Nobody needs gem diamonds, no matter what the advertising guff might say about their symbolising eternal love. And when the credit crunch that has hammered consumers' discretionary spending is also murdering the ability of diamond traders and cutters to buy and warehouse rough stones, then it's small wonder that sales volumes and prices have collapsed.
In southern Africa the response by De Beers and its associates has been conventional — mine closures with employees sent on enforced extended holidays. In Namibia the dredgers that churn up the ocean bed in search of gems have returned to port. In South Africa even the still-profitable Venetia mine has sent its employees on extended holidays from December 15 to January 12.
In Botswana the profitable Jwaneng mine, too, has gone for an extended closure for most of January. And these developments do not take into account the cost of the group's ill-starred foray into Canada.
The official De Beers line is that retrenchments are not being planned — yet. But as soon as the year-end sales figures are available, the company says, decisions will have to be made.
The outlook is hardly enticing for a country such as Botswana, which derives four- fifths of its foreign earnings from diamonds. How it will fund ambitious social and developmental projects is an open question.
But let's return to the original proposition that feel-good programmes are among the first to be put on the back burner when trading conditions become tough. It certainly appears to be happening with the Kimberley Process, set up under UN auspices and including governments of diamond-producing countries, diamond producers themselves and NGOs. Its remit was to help ensure that conflict or blood diamonds did not enter the market, with signatory governments verifying that gems crossing their borders were not produced to finance civil wars or attempts to overthrow governments. Official certification was the name of the game.
Which is all fine and dandy, but the whole thing falls apart when diamonds are used to fund a government's war on its own people.
This is precisely what is happening in the failed state north of the Limpopo. Robert Mugabe and his cohorts have turned the military loose on the artisanal diamond miners — let's ignore the question of whether the miners are illegal or not — to loot what is available in the east of the country. It is an old game for governments of failed states.
With precious few assets left to pillage in Zimbabwe, the Mugabe regime cannot afford to pay the army on which it relies to hang onto power. Some years ago, Mugabe sent his troops into the Congo — ostensibly to help quell an uprising, but in reality to loot diamond and precious metals resources to cover army wages and to line the pockets of politicians back home in Harare. Now it is doing the same, telling the army to find its own wages near the eastern town of Mutare.

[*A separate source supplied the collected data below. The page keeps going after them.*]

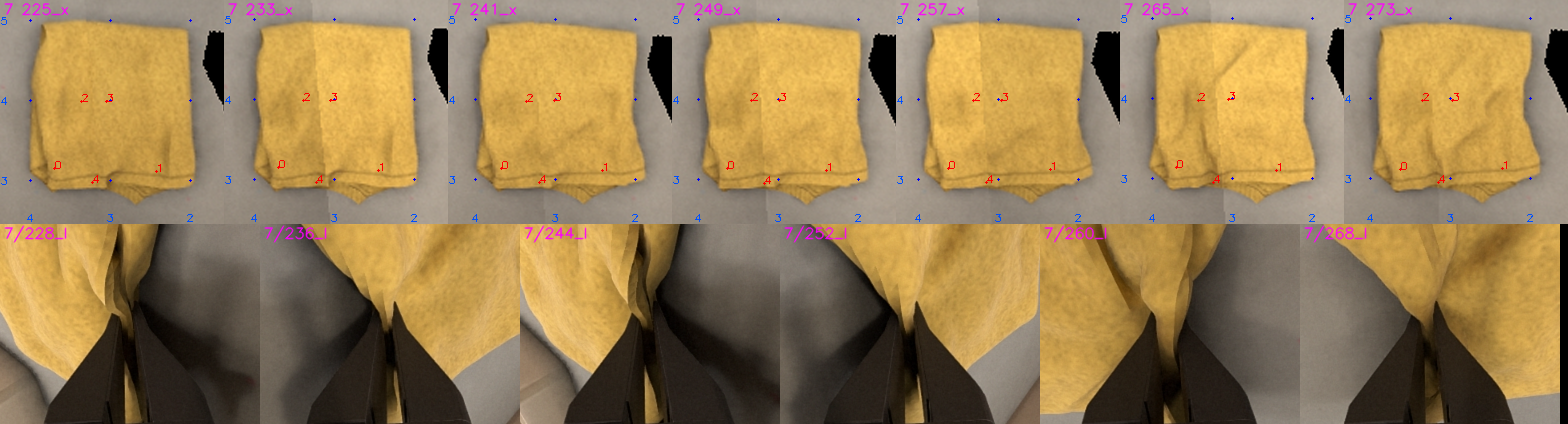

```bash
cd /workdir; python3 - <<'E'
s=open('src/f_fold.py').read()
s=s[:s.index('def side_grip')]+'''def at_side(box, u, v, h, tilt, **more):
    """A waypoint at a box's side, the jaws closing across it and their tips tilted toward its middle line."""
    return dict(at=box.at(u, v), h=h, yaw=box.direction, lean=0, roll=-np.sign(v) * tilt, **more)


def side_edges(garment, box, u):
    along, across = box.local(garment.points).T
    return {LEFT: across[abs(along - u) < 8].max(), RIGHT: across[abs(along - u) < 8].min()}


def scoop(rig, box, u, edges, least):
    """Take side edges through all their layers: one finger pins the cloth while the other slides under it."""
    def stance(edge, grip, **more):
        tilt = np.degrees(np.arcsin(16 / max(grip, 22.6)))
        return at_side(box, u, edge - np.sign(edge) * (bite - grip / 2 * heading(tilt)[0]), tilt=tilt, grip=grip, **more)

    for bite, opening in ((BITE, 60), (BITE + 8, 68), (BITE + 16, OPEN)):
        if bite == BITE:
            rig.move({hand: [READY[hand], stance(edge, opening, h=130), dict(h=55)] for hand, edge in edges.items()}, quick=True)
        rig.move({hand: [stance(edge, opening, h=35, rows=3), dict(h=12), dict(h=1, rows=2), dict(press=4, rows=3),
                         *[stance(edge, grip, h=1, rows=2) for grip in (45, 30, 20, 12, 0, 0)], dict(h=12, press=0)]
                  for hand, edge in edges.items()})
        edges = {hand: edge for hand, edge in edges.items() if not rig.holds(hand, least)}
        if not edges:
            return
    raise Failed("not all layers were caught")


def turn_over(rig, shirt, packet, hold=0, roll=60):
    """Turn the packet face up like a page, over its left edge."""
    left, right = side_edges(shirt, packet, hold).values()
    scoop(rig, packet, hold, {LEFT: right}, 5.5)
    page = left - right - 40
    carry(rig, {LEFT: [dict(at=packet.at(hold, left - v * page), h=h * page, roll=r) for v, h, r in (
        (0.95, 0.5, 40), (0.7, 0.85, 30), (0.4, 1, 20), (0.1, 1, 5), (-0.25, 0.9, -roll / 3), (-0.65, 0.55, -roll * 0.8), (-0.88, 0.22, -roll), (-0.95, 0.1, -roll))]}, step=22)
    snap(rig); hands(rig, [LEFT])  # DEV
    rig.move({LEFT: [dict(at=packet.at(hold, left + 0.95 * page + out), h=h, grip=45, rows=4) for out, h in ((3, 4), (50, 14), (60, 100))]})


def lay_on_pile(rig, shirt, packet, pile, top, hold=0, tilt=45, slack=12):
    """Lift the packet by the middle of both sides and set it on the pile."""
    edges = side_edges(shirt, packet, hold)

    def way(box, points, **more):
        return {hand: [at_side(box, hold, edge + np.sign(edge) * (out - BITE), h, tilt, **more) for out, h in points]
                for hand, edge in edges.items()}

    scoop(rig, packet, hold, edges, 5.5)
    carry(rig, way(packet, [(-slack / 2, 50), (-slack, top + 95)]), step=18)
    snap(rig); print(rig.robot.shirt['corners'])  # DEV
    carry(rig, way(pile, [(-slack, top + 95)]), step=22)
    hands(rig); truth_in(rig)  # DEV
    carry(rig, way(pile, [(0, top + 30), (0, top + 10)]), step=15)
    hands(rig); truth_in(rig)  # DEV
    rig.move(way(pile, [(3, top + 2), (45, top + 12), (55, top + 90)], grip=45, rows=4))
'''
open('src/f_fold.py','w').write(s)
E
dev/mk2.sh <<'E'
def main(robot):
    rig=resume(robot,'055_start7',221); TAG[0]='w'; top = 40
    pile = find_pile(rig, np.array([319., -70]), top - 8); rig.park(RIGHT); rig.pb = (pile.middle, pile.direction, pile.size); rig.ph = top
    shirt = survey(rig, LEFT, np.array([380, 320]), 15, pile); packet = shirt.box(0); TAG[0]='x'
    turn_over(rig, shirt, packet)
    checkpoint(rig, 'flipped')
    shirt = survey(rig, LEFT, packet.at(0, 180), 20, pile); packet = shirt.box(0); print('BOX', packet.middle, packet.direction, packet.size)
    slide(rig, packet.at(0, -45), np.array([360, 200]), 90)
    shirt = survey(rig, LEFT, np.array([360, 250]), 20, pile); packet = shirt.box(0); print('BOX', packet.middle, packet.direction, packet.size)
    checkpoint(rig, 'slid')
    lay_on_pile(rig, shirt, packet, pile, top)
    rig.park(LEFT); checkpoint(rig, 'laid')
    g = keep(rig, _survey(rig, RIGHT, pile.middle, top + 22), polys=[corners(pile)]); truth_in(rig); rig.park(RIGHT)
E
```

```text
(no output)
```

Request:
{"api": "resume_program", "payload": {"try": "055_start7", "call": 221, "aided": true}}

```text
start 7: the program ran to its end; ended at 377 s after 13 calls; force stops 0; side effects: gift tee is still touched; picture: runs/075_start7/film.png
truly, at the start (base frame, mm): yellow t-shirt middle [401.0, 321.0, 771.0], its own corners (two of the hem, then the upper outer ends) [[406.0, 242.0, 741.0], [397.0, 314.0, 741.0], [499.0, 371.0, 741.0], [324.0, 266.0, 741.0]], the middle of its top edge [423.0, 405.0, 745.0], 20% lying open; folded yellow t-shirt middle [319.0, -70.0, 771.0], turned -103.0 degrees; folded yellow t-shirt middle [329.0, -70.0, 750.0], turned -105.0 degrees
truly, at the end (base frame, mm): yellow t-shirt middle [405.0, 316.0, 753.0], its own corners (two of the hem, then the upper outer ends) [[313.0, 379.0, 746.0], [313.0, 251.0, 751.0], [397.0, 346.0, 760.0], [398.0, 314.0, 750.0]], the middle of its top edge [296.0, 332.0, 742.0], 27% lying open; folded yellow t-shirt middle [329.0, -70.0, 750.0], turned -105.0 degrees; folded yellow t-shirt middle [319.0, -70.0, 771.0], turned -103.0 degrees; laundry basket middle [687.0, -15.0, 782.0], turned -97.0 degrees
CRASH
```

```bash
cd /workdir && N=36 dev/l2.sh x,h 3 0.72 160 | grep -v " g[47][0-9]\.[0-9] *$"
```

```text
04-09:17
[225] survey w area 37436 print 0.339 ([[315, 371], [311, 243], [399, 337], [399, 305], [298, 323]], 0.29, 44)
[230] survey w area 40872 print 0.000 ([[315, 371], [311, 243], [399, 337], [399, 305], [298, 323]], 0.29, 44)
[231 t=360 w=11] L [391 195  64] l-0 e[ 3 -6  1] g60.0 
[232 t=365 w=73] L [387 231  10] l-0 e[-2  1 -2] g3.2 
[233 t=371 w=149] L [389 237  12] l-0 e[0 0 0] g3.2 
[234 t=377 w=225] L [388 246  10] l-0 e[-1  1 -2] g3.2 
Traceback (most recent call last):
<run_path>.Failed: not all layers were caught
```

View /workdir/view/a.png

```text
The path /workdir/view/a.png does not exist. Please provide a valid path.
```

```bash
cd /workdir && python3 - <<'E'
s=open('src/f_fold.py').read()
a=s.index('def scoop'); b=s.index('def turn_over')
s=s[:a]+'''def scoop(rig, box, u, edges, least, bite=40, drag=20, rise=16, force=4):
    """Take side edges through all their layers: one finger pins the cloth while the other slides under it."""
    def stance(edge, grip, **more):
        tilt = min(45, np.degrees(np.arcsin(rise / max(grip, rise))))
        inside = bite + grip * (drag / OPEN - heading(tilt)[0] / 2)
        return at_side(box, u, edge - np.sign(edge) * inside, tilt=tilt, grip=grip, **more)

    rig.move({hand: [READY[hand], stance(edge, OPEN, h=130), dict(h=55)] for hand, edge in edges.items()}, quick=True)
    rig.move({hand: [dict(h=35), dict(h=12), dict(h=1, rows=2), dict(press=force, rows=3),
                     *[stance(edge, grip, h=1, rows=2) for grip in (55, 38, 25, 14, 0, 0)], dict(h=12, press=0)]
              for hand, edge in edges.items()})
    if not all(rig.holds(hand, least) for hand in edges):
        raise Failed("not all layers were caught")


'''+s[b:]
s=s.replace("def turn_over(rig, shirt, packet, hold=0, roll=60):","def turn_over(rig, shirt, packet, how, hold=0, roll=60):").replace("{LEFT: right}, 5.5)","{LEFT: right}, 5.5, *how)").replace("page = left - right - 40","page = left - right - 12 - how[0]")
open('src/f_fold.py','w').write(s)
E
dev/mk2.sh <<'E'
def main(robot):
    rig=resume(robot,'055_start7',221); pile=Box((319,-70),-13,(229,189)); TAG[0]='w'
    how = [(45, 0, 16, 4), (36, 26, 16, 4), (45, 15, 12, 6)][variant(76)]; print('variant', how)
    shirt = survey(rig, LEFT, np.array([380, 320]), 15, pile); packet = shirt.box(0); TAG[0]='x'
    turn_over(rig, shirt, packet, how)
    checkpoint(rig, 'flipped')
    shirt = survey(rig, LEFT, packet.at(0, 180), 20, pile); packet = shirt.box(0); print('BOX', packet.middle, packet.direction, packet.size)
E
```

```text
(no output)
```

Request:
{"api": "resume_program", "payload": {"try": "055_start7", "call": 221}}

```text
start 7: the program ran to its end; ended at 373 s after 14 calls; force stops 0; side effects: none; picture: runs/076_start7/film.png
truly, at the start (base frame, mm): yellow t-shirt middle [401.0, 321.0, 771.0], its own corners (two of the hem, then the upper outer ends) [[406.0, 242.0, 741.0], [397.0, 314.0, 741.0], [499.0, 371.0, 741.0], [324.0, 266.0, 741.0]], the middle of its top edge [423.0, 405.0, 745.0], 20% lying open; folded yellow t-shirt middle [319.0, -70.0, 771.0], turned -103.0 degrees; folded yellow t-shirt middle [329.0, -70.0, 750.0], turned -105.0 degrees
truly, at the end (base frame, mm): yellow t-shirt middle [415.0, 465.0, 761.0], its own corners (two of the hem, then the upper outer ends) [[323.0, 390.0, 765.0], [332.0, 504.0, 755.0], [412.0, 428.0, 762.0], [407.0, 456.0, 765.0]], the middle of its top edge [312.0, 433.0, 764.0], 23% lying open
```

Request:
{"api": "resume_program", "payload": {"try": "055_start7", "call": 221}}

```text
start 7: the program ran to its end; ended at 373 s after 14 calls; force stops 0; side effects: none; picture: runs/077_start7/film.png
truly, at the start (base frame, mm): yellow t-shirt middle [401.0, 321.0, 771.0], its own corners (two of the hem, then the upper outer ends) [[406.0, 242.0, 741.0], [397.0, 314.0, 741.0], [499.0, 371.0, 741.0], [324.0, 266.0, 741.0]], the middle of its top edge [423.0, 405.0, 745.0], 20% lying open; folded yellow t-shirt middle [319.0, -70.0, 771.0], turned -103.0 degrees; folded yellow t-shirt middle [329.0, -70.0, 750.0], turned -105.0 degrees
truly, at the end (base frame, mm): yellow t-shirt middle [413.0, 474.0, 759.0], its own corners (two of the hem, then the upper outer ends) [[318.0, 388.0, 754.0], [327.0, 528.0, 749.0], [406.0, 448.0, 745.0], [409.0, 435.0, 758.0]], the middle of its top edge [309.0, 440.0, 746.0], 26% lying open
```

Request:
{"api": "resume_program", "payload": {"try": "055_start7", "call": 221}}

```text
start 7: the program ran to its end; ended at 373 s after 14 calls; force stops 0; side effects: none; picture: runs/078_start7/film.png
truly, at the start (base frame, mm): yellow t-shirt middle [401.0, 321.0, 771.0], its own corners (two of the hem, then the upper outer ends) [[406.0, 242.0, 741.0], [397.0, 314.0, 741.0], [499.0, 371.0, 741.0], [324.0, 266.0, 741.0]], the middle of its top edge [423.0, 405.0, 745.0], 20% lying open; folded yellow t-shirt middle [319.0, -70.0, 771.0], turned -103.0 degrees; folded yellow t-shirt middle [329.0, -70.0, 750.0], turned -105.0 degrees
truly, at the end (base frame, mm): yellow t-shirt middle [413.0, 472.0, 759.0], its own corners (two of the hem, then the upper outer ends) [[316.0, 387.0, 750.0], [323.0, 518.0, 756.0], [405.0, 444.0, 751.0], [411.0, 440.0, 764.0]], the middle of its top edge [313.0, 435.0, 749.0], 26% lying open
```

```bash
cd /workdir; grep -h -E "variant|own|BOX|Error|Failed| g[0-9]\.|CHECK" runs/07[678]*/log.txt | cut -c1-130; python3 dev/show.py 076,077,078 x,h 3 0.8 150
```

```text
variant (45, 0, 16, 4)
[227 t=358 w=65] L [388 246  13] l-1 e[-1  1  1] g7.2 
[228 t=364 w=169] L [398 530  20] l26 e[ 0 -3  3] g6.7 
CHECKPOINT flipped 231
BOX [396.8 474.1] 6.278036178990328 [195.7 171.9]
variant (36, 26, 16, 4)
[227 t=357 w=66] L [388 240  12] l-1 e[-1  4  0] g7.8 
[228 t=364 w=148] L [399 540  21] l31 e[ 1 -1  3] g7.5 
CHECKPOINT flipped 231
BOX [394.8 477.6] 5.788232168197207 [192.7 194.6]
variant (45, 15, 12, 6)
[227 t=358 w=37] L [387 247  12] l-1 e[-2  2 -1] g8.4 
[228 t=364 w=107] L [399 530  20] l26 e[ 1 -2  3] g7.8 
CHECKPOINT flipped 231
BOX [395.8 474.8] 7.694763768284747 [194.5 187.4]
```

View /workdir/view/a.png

Countless people have been killed or robbed in government-sponsored military activity. And the diamonds now being extracted by soldiers are leaving the country through Mozambique and South Africa without any Kimberley Process certification, just as when the illegals were scratching the diamonds out of the ground.
Now, NGOs such as Global Witness and Partnership Africa Canada — two participants in the Kimberley Process — are calling for Zimbabwe's participation in the Process to be ended.

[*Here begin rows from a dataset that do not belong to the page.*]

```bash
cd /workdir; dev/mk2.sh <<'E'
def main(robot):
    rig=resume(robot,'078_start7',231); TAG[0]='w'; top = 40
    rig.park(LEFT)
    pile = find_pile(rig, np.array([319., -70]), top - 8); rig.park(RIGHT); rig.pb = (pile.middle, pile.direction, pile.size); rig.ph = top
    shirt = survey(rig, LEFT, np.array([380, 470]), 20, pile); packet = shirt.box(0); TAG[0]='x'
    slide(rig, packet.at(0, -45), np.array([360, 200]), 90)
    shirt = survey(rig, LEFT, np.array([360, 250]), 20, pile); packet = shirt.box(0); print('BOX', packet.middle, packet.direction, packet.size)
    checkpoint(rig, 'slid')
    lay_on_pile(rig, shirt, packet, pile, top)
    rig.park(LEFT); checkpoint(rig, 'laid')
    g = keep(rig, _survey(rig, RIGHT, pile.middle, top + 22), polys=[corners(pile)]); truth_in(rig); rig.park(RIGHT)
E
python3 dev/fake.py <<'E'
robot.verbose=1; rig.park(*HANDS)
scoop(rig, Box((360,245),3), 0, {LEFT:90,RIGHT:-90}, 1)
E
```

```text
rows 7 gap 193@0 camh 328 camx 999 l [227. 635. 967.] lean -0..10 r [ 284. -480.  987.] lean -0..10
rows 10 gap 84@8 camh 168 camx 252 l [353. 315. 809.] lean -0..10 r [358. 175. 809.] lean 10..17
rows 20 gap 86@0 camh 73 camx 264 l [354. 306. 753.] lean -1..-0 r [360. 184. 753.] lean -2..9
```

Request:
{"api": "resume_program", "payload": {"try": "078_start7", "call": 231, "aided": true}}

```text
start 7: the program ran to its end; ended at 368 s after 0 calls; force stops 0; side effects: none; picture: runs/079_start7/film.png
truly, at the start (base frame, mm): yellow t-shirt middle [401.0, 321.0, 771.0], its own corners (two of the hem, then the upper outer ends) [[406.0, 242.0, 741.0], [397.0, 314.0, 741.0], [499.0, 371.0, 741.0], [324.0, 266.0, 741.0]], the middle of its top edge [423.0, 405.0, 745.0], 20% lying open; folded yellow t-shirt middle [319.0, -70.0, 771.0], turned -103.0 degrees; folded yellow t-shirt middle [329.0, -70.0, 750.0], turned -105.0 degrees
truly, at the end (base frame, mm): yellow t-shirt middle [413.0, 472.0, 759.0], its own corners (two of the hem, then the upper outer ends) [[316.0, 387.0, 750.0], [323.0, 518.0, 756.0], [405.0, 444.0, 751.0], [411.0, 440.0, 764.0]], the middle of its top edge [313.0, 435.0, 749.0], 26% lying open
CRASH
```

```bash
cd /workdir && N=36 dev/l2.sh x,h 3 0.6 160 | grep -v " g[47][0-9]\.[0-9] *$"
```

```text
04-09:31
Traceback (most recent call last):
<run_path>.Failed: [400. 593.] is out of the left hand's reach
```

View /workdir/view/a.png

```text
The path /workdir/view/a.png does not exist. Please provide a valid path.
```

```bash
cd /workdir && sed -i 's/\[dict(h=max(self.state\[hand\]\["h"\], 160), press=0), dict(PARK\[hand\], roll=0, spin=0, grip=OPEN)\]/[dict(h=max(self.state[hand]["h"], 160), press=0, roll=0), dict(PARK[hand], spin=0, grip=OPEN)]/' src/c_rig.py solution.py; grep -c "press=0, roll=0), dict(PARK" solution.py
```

The response from parts of the industry has been that such a move would hurt a legitimate operator, Rio Tinto, whose 78%- owned Murowa mine is remote from the zone of government-sponsored violence and whose sales can legitimately be certified as conflict-free. Some 1500 jobs could be lost and it could mean the end to local social spending by Rio Tinto if Murowa had to be closed because of a blanket ban on certification of Zimbabwean diamonds.

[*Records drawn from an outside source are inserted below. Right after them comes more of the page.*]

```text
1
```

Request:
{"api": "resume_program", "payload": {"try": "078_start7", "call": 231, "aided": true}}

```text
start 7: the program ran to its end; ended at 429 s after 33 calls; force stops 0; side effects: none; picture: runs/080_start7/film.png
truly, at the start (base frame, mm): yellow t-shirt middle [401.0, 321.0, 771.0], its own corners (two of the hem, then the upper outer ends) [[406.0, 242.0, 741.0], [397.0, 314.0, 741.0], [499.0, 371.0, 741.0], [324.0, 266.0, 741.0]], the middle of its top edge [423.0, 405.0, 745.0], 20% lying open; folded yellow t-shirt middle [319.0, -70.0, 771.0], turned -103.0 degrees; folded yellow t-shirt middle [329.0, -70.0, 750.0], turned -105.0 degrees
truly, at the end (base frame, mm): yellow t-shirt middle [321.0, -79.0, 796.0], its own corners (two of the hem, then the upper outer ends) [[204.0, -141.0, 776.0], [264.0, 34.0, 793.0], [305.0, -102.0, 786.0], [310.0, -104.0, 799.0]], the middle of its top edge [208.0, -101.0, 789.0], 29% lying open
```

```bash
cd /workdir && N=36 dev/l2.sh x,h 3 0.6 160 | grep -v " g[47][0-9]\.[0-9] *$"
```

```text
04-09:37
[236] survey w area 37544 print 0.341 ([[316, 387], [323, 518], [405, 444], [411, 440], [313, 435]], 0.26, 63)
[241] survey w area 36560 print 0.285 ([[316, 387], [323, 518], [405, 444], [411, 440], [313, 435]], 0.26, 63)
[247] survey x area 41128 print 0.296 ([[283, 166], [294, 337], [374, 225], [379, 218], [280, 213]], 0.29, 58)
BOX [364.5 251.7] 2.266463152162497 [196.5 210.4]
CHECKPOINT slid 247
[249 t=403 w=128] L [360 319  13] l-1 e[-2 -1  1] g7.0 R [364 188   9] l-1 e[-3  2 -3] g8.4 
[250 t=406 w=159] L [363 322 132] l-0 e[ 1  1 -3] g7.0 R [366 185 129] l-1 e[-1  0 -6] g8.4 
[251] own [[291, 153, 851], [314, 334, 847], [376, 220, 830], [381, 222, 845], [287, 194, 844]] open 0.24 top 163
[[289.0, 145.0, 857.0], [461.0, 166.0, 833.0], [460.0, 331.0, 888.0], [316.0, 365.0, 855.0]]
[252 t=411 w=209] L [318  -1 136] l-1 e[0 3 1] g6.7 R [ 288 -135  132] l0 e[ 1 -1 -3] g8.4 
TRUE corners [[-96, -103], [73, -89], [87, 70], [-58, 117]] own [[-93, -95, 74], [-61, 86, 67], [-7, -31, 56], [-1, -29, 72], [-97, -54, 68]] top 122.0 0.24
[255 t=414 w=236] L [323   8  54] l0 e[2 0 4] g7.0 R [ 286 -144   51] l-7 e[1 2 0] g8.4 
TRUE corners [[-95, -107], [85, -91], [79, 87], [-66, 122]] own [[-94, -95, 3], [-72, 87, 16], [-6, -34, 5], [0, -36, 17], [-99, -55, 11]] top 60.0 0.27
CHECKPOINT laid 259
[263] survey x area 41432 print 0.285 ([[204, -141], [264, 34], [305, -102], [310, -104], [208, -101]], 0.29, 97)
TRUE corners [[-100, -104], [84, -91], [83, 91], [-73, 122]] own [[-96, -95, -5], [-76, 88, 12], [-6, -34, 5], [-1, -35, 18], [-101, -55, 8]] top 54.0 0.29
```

Nobody seems to have asked Rio Tinto whether it might like to close the mine in the face of falling gem prices, government peculation and the near impossibility of running mines in Zimbabwe.
The Kimberley Process is barely six years old and, since its inauguration in 2003, it has been able to claim, reasonably, that 99% of internationally traded rough diamonds are conflict-free. Calls for Zimbabwe to be removed from the Kimberley Process are a major test. How participant companies, countries and NGOs respond will, to a considerable extent, help further define the Process's reputation.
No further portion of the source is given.